Industrial Implementation and Facilities
Commercial and military-scale PUREX plants were constructed at sites including the Hanford Site, Savannah River Site, Windscale (now Sellafield), La Hague, Rokkasho Reprocessing Plant, and Russian facilities at Mayak. Designs range from early batch units to continuous mixer-settler cascades and pulse column arrangements used in modern facilities. Companies and agencies such as BNFL, Areva/Orano, UKAEA, and national utilities have integrated PUREX units with interim storage systems like spent-fuel pools and dry cask storage, and with downstream conversion plants producing mixed oxide fuel for use in commercial nuclear reactors.
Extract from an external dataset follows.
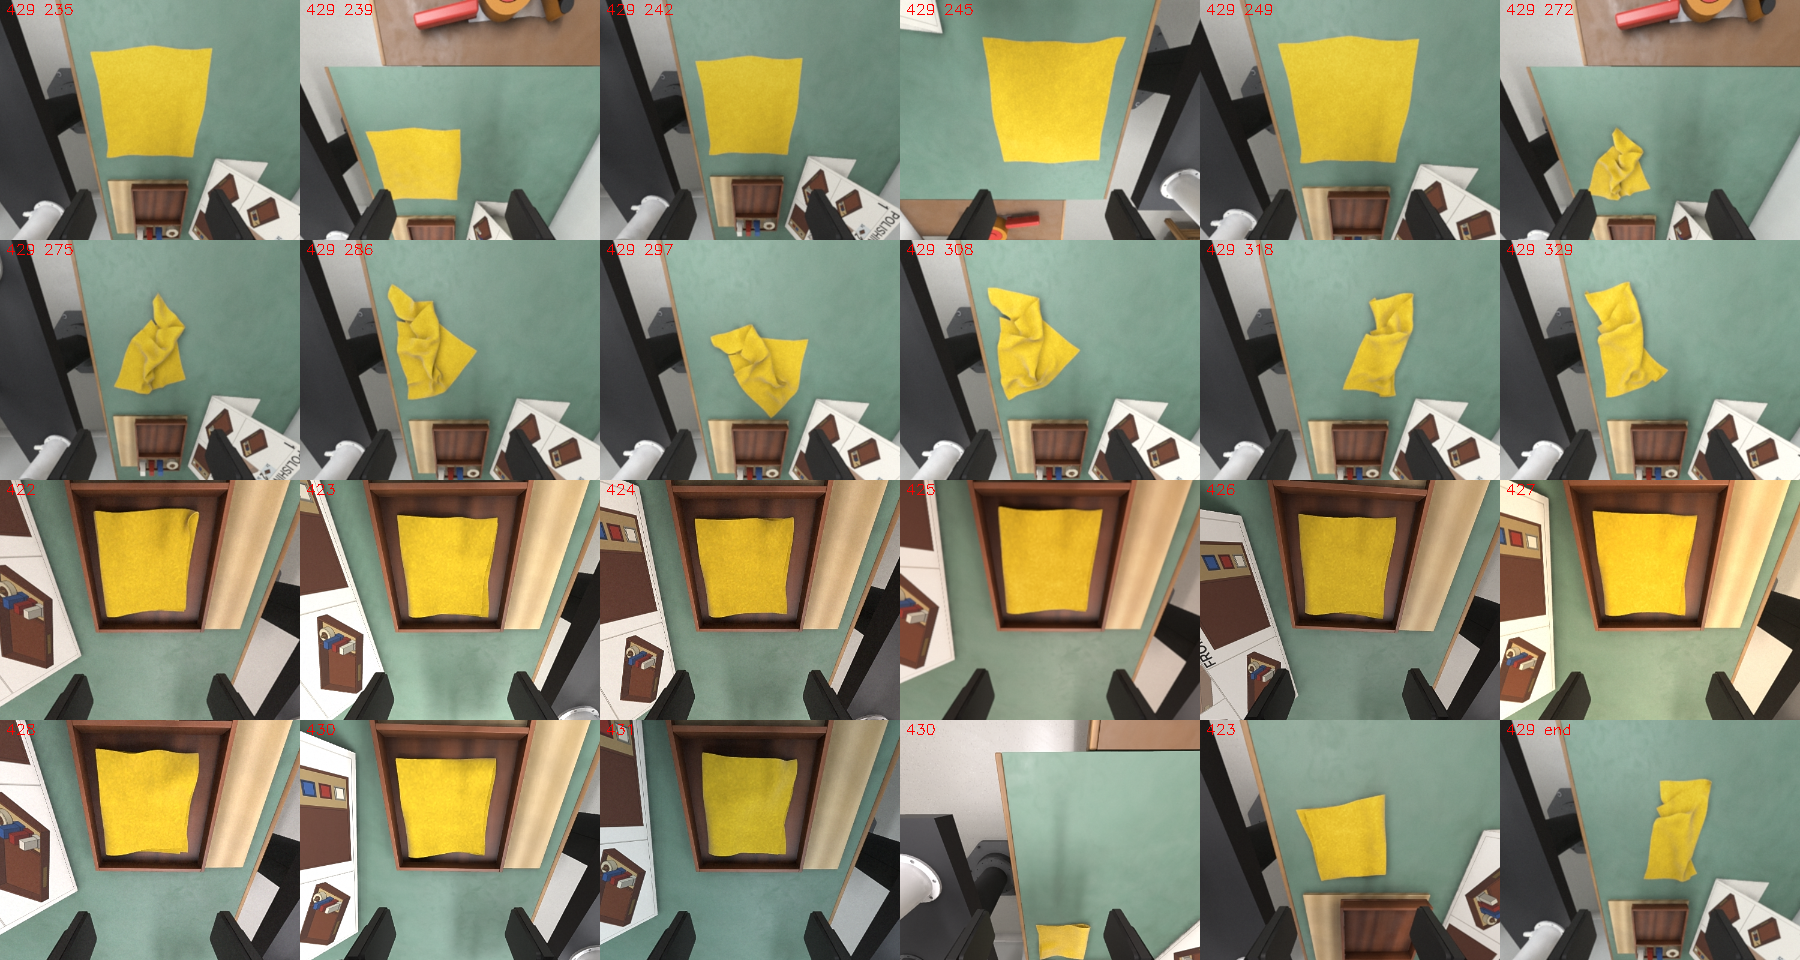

International projects, overseen by bodies such as the International Atomic Energy Agency, have coordinated safeguards, commissioning, and decommissioning of PUREX plants, with decontamination and decommissioning projects at legacy sites involving contractors experienced in nuclear remediation.
Safety, Environmental and Proliferation Issues
PUREX operations concentrate fissile materials, creating proliferation-sensitive streams of separated plutonium and enriched uranium that intersect with non-proliferation regimes such as the Treaty on the Non-Proliferation of Nuclear Weapons and safeguards applied by the International Atomic Energy Agency. Radiological hazards from high-activity fission products like cesium-137 and strontium-90, and chemical hazards from nitric acid and organic solvents, necessitate engineering controls, containment, and emergency planning exemplified at regulated facilities like Savannah River Site and La Hague. Environmental incidents at reprocessing sites have driven regulatory responses in jurisdictions governed by agencies such as the Nuclear Regulatory Commission and national ministries of energy; remediation of legacy contamination has involved programs linked to the Comprehensive Environmental Response, Compensation, and Liability Act in the United States and national cleanup authorities in Russia and France. Plutonium disposition efforts, including immobilization and fabrication of mixed oxide fuel under bilateral initiatives such as agreements between United States and Russia, reflect policy responses to proliferation concerns.
Historical Development and Alternatives
PUREX evolved from wartime separations chemistry used during the Manhattan Project and was scaled at sites like Hanford Site and Savannah River Site for both weapons and civil purposes. Postwar civilian uses proliferated through reactors associated with utilities such as Électricité de France and state programs in Japan and India. Alternative aqueous processes include the UREX and TRUEX variations designed to limit plutonium separation or remove minor actinides, while pyroprocessing approaches developed at Argonne National Laboratory and by Electrorefining programs in South Korea and Japan present non-aqueous alternatives aimed at proliferation resistance and treatment of metallic fuels. Research into novel extractants—such as diamide ligands and borated solvents—and partitioning and transmutation strategies pursued in initiatives like the European Commission frameworks and national research programs continue to influence policy decisions regarding PUREX deployment, decommissioning, and replacement.